Standard examples include: - Proper morphisms: the structure morphism of a projective scheme over a field satisfies existence and uniqueness; classical examples include Projective space and abelian varieties. - Separated but not proper morphisms: the inclusion of an affine open in a noncompact variety (e.g., Affine line into Projective line minus a point) satisfies uniqueness but not existence. - Non-separated morphisms: examples constructed by gluing two copies of Affine line along the punctured line fail the uniqueness condition. Counterexamples in stack-theory involve non-representable morphisms where lifts exist only up to nontrivial automorphism, illustrating the need to replace uniqueness by uniqueness up to 2-isomorphism in treatments of stacks.
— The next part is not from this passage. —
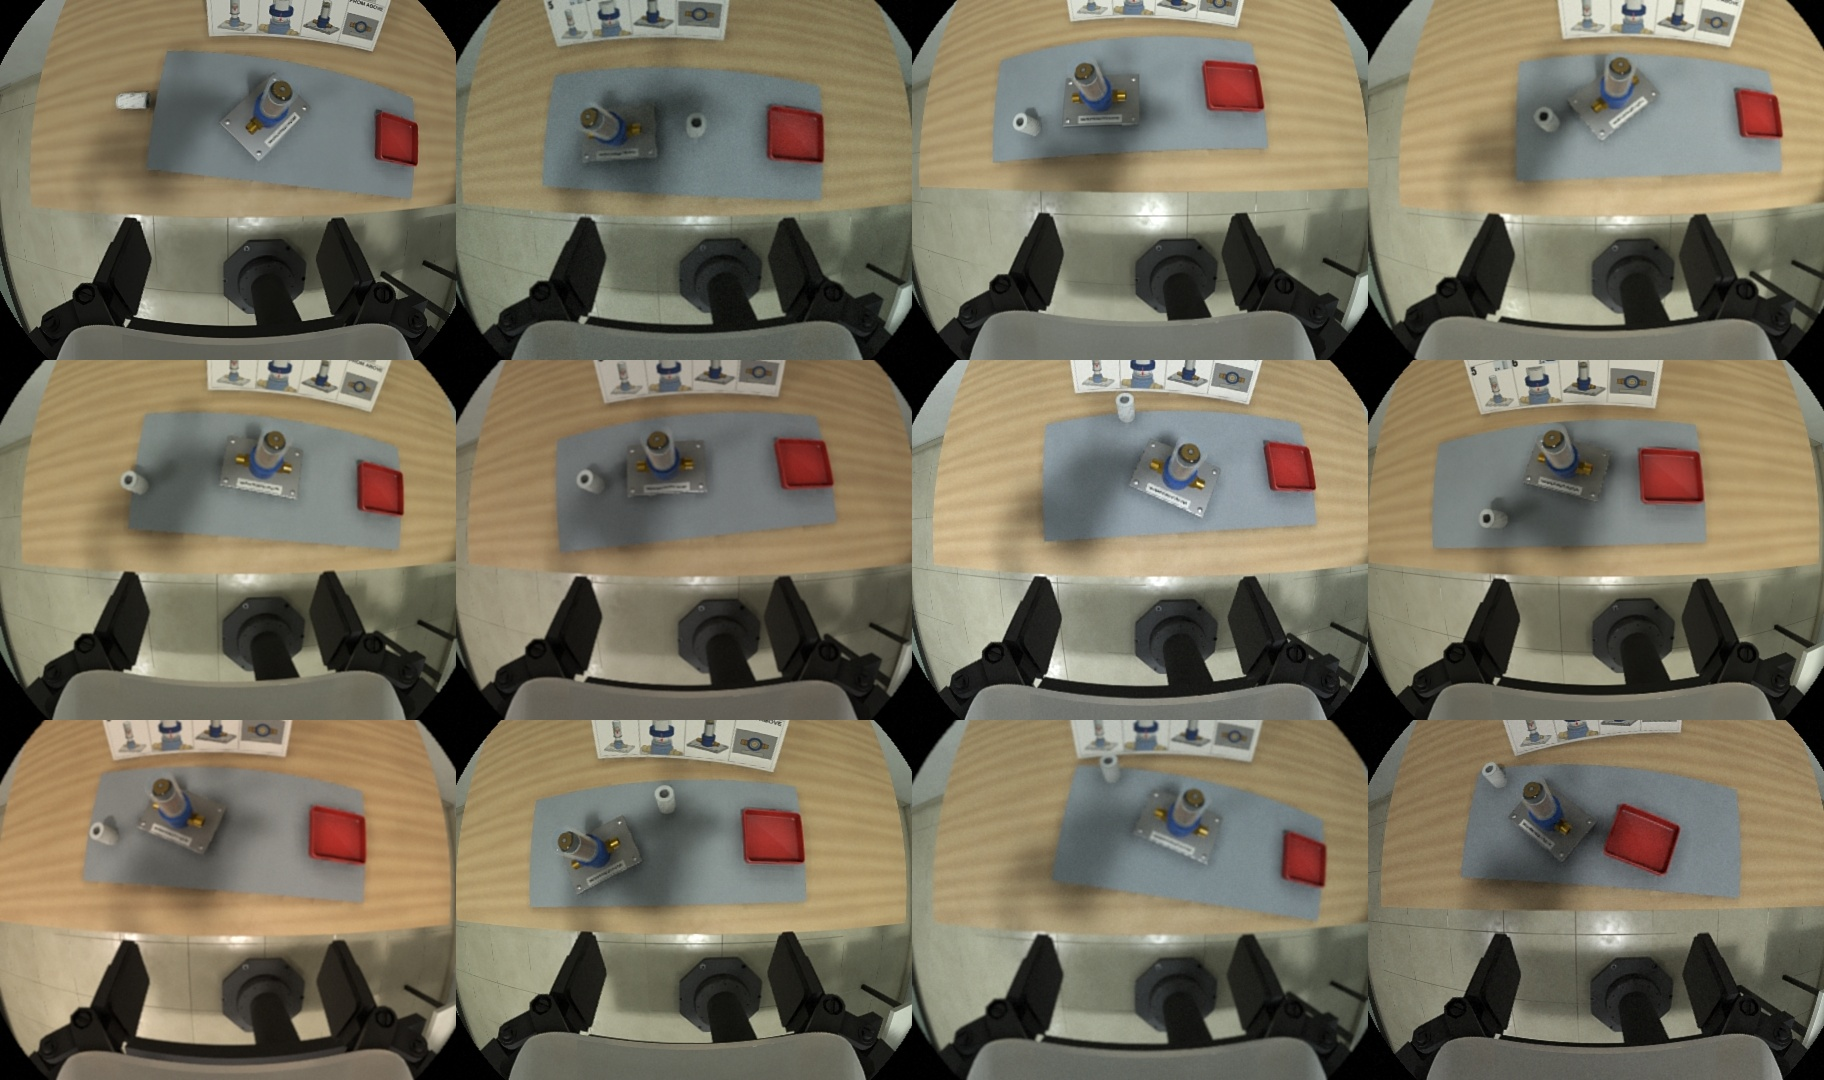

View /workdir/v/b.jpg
Proofs for schemes proceed by reduction to affine situations, using properties of finitely generated algebras over DVRs, valuative criteria for integrality and closure, and specialization arguments drawn from Zariski-local behavior. For algebraic spaces one uses étale covers by Schemes and descent to transfer existence and uniqueness through the cover; proofs exploit the compatibility of DVR maps with étale morphisms and the sheaf condition for the étale topology. For stacks the arguments involve 2-descent, stabilizer group actions, and rigidification techniques as in the work of Laumon and Moret-Bailly.
The valuative criteria give equivalences: for morphisms of Noetherian schemes, properness is equivalent to being separated, of finite type, and universally closed, and this can be tested by the valuative criterion combining existence and uniqueness. Separatedness alone corresponds to the uniqueness condition, while universal closedness and finite type aspects connect to existence after finite extension. Completeness notions—for example, completeness of moduli spaces in the sense of extension of families—are often checked via the existence clause and are central in compactification theorems used by Deligne, Mumford, and Kempf.